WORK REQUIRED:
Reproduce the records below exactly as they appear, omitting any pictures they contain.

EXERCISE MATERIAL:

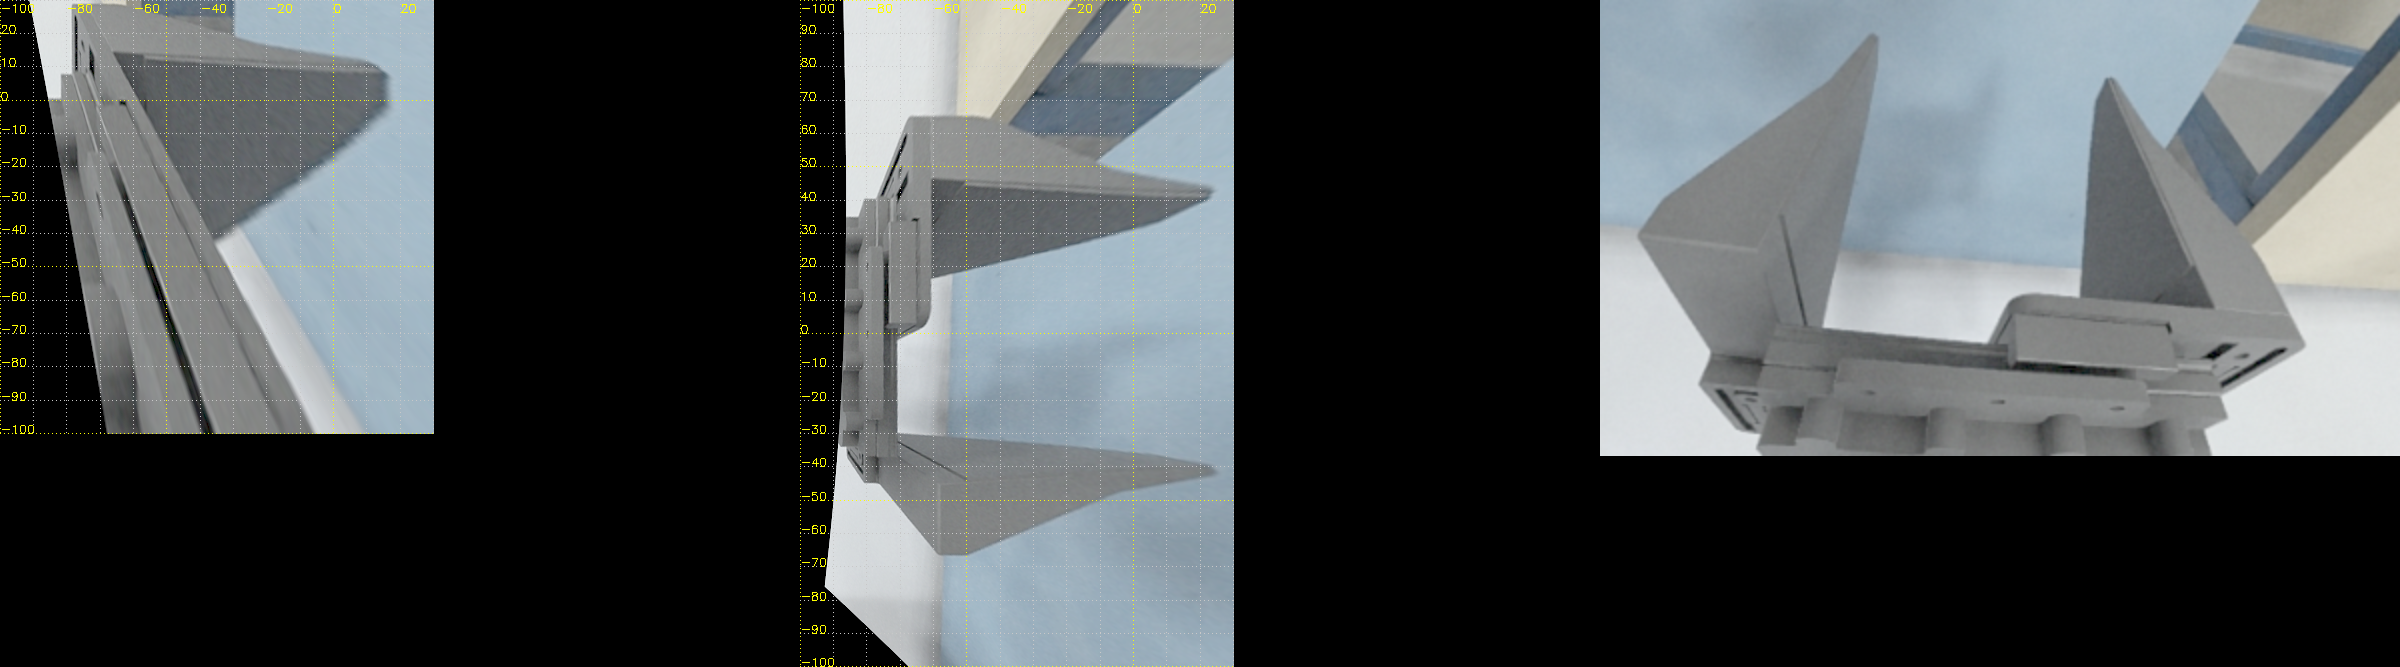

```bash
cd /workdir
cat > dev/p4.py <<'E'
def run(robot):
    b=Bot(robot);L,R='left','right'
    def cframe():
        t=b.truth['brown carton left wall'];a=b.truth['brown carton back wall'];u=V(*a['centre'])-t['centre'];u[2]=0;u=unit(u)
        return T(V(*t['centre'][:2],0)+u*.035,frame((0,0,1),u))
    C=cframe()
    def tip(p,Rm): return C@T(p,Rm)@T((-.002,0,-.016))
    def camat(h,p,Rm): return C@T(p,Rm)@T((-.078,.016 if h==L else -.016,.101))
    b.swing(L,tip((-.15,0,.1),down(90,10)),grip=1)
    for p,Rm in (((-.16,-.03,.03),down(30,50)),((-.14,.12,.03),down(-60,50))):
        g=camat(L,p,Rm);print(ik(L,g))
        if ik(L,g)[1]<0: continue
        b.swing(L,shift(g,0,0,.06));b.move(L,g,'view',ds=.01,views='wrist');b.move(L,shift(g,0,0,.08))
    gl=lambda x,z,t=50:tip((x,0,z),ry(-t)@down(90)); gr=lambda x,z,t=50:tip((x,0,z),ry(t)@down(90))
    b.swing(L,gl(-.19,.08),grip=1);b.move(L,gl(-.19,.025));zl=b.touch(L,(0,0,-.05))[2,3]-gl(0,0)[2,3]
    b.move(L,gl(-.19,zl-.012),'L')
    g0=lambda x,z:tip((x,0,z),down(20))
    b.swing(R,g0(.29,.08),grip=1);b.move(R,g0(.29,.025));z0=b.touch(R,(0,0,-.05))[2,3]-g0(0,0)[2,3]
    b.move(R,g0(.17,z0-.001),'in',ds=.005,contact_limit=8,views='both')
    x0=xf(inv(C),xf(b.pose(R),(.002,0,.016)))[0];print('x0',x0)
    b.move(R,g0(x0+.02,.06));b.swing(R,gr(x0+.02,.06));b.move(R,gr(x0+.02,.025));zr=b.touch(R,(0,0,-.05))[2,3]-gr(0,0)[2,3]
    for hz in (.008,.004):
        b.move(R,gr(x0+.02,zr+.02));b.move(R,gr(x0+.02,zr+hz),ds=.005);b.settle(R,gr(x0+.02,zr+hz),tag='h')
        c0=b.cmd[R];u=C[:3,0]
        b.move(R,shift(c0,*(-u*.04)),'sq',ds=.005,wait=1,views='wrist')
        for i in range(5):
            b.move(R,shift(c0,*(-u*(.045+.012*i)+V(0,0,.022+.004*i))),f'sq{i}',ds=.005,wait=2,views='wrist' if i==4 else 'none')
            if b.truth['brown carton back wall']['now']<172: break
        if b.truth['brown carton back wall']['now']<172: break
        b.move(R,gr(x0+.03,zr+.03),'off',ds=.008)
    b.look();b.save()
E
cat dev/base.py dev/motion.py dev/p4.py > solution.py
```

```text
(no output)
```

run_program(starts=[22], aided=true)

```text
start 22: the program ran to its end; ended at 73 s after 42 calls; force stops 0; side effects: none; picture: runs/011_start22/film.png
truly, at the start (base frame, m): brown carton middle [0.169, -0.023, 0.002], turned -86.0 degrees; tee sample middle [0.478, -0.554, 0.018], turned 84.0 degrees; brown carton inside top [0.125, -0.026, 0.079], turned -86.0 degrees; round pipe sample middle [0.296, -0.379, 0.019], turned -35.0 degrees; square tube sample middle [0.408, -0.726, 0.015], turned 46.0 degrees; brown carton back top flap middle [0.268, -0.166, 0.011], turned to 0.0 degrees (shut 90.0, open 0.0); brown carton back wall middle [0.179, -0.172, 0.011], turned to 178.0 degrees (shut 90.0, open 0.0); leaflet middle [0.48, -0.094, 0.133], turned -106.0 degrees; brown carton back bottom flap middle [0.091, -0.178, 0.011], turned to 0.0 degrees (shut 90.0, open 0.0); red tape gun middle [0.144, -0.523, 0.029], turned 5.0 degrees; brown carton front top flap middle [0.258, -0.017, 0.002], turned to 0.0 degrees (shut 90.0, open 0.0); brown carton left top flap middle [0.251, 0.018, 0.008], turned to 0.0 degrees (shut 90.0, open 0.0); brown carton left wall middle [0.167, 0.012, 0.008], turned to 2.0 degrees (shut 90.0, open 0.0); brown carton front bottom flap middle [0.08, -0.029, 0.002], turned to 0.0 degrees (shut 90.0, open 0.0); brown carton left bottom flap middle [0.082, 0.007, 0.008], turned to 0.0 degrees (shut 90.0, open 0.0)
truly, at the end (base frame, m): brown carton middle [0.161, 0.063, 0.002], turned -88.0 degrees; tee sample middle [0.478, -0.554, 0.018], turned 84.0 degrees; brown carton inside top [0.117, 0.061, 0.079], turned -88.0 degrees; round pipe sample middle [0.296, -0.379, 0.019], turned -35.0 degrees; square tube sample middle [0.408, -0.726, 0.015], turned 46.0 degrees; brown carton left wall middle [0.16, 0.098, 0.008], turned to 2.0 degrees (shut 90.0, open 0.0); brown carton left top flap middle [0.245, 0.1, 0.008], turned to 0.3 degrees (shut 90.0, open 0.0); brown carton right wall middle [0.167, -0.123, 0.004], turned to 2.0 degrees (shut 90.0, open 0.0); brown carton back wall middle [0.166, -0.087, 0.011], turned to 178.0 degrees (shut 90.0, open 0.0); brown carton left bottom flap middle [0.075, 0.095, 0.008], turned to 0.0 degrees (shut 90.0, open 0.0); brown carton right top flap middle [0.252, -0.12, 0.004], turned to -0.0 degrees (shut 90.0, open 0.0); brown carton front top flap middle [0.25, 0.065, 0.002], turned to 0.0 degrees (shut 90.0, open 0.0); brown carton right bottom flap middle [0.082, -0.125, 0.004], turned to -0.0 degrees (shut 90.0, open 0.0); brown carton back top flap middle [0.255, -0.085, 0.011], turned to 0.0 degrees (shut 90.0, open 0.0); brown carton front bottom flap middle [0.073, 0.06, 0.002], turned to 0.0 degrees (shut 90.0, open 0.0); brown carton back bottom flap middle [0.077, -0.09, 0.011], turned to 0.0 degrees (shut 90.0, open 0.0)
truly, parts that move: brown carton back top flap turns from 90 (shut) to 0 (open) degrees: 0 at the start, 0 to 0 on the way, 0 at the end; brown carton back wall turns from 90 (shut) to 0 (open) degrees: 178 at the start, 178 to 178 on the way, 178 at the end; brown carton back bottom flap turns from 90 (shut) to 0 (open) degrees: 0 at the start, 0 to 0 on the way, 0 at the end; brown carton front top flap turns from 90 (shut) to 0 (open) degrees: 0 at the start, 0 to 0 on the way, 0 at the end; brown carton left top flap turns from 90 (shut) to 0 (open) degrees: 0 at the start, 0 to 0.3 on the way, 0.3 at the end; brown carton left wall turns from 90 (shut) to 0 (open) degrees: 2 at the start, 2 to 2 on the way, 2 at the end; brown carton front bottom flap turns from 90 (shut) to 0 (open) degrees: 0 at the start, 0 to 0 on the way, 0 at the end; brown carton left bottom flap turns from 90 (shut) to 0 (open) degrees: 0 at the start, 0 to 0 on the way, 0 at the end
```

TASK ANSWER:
```bash
cd /workdir
cat > dev/p4.py <<'E'
def run(robot):
    b=Bot(robot);L,R='left','right'
    def cframe():
        t=b.truth['brown carton left wall'];a=b.truth['brown carton back wall'];u=V(*a['centre'])-t['centre'];u[2]=0;u=unit(u)
        return T(V(*t['centre'][:2],0)+u*.035,frame((0,0,1),u))
    C=cframe()
    def tip(p,Rm): return C@T(p,Rm)@T((-.002,0,-.016))
    def camat(h,p,Rm): return C@T(p,Rm)@T((-.078,.016 if h==L else -.016,.101))
    b.swing(L,tip((-.15,0,.1),down(90,10)),grip=1)
    for p,Rm in (((-.16,-.03,.03),down(30,50)),((-.14,.12,.03),down(-60,50))):
        g=camat(L,p,Rm);print(ik(L,g))
        if ik(L,g)[1]<0: continue
        b.swing(L,shift(g,0,0,.06));b.move(L,g,'view',ds=.01,views='wrist');b.move(L,shift(g,0,0,.08))
    gl=lambda x,z,t=50:tip((x,0,z),ry(-t)@down(90)); gr=lambda x,z,t=50:tip((x,0,z),ry(t)@down(90))
    b.swing(L,gl(-.19,.08),grip=1);b.move(L,gl(-.19,.025));zl=b.touch(L,(0,0,-.05))[2,3]-gl(0,0)[2,3]
    b.move(L,gl(-.19,zl-.012),'L')
    g0=lambda x,z:tip((x,0,z),down(20))
    b.swing(R,g0(.29,.08),grip=1);b.move(R,g0(.29,.025));z0=b.touch(R,(0,0,-.05))[2,3]-g0(0,0)[2,3]
    b.move(R,g0(.17,z0-.001),'in',ds=.005,contact_limit=8,views='both')
    x0=xf(inv(C),xf(b.pose(R),(.002,0,.016)))[0];print('x0',x0)
    b.move(R,g0(x0+.02,.06));b.swing(R,gr(x0+.02,.06));b.move(R,gr(x0+.02,.025));zr=b.touch(R,(0,0,-.05))[2,3]-gr(0,0)[2,3]
    for hz in (.008,.004):
        b.move(R,gr(x0+.02,zr+.02));b.move(R,gr(x0+.02,zr+hz),ds=.005);b.settle(R,gr(x0+.02,zr+hz),tag='h')
        c0=b.cmd[R];u=C[:3,0]
        b.move(R,shift(c0,*(-u*.04)),'sq',ds=.005,wait=1,views='wrist')
        for i in range(5):
            b.move(R,shift(c0,*(-u*(.045+.012*i)+V(0,0,.022+.004*i))),f'sq{i}',ds=.005,wait=2,views='wrist' if i==4 else 'none')
            if b.truth['brown carton back wall']['now']<172: break
        if b.truth['brown carton back wall']['now']<172: break
        b.move(R,gr(x0+.03,zr+.03),'off',ds=.008)
    b.look();b.save()
E
cat dev/base.py dev/motion.py dev/p4.py > solution.py
```

```text
(no output)
```

run_program(starts=[22], aided=true)

```text
start 22: the program ran to its end; ended at 73 s after 42 calls; force stops 0; side effects: none; picture: runs/011_start22/film.png
truly, at the start (base frame, m): brown carton middle [0.169, -0.023, 0.002], turned -86.0 degrees; tee sample middle [0.478, -0.554, 0.018], turned 84.0 degrees; brown carton inside top [0.125, -0.026, 0.079], turned -86.0 degrees; round pipe sample middle [0.296, -0.379, 0.019], turned -35.0 degrees; square tube sample middle [0.408, -0.726, 0.015], turned 46.0 degrees; brown carton back top flap middle [0.268, -0.166, 0.011], turned to 0.0 degrees (shut 90.0, open 0.0); brown carton back wall middle [0.179, -0.172, 0.011], turned to 178.0 degrees (shut 90.0, open 0.0); leaflet middle [0.48, -0.094, 0.133], turned -106.0 degrees; brown carton back bottom flap middle [0.091, -0.178, 0.011], turned to 0.0 degrees (shut 90.0, open 0.0); red tape gun middle [0.144, -0.523, 0.029], turned 5.0 degrees; brown carton front top flap middle [0.258, -0.017, 0.002], turned to 0.0 degrees (shut 90.0, open 0.0); brown carton left top flap middle [0.251, 0.018, 0.008], turned to 0.0 degrees (shut 90.0, open 0.0); brown carton left wall middle [0.167, 0.012, 0.008], turned to 2.0 degrees (shut 90.0, open 0.0); brown carton front bottom flap middle [0.08, -0.029, 0.002], turned to 0.0 degrees (shut 90.0, open 0.0); brown carton left bottom flap middle [0.082, 0.007, 0.008], turned to 0.0 degrees (shut 90.0, open 0.0)
truly, at the end (base frame, m): brown carton middle [0.161, 0.063, 0.002], turned -88.0 degrees; tee sample middle [0.478, -0.554, 0.018], turned 84.0 degrees; brown carton inside top [0.117, 0.061, 0.079], turned -88.0 degrees; round pipe sample middle [0.296, -0.379, 0.019], turned -35.0 degrees; square tube sample middle [0.408, -0.726, 0.015], turned 46.0 degrees; brown carton left wall middle [0.16, 0.098, 0.008], turned to 2.0 degrees (shut 90.0, open 0.0); brown carton left top flap middle [0.245, 0.1, 0.008], turned to 0.3 degrees (shut 90.0, open 0.0); brown carton right wall middle [0.167, -0.123, 0.004], turned to 2.0 degrees (shut 90.0, open 0.0); brown carton back wall middle [0.166, -0.087, 0.011], turned to 178.0 degrees (shut 90.0, open 0.0); brown carton left bottom flap middle [0.075, 0.095, 0.008], turned to 0.0 degrees (shut 90.0, open 0.0); brown carton right top flap middle [0.252, -0.12, 0.004], turned to -0.0 degrees (shut 90.0, open 0.0); brown carton front top flap middle [0.25, 0.065, 0.002], turned to 0.0 degrees (shut 90.0, open 0.0); brown carton right bottom flap middle [0.082, -0.125, 0.004], turned to -0.0 degrees (shut 90.0, open 0.0); brown carton back top flap middle [0.255, -0.085, 0.011], turned to 0.0 degrees (shut 90.0, open 0.0); brown carton front bottom flap middle [0.073, 0.06, 0.002], turned to 0.0 degrees (shut 90.0, open 0.0); brown carton back bottom flap middle [0.077, -0.09, 0.011], turned to 0.0 degrees (shut 90.0, open 0.0)
truly, parts that move: brown carton back top flap turns from 90 (shut) to 0 (open) degrees: 0 at the start, 0 to 0 on the way, 0 at the end; brown carton back wall turns from 90 (shut) to 0 (open) degrees: 178 at the start, 178 to 178 on the way, 178 at the end; brown carton back bottom flap turns from 90 (shut) to 0 (open) degrees: 0 at the start, 0 to 0 on the way, 0 at the end; brown carton front top flap turns from 90 (shut) to 0 (open) degrees: 0 at the start, 0 to 0 on the way, 0 at the end; brown carton left top flap turns from 90 (shut) to 0 (open) degrees: 0 at the start, 0 to 0.3 on the way, 0.3 at the end; brown carton left wall turns from 90 (shut) to 0 (open) degrees: 2 at the start, 2 to 2 on the way, 2 at the end; brown carton front bottom flap turns from 90 (shut) to 0 (open) degrees: 0 at the start, 0 to 0 on the way, 0 at the end; brown carton left bottom flap turns from 90 (shut) to 0 (open) degrees: 0 at the start, 0 to 0 on the way, 0 at the end
```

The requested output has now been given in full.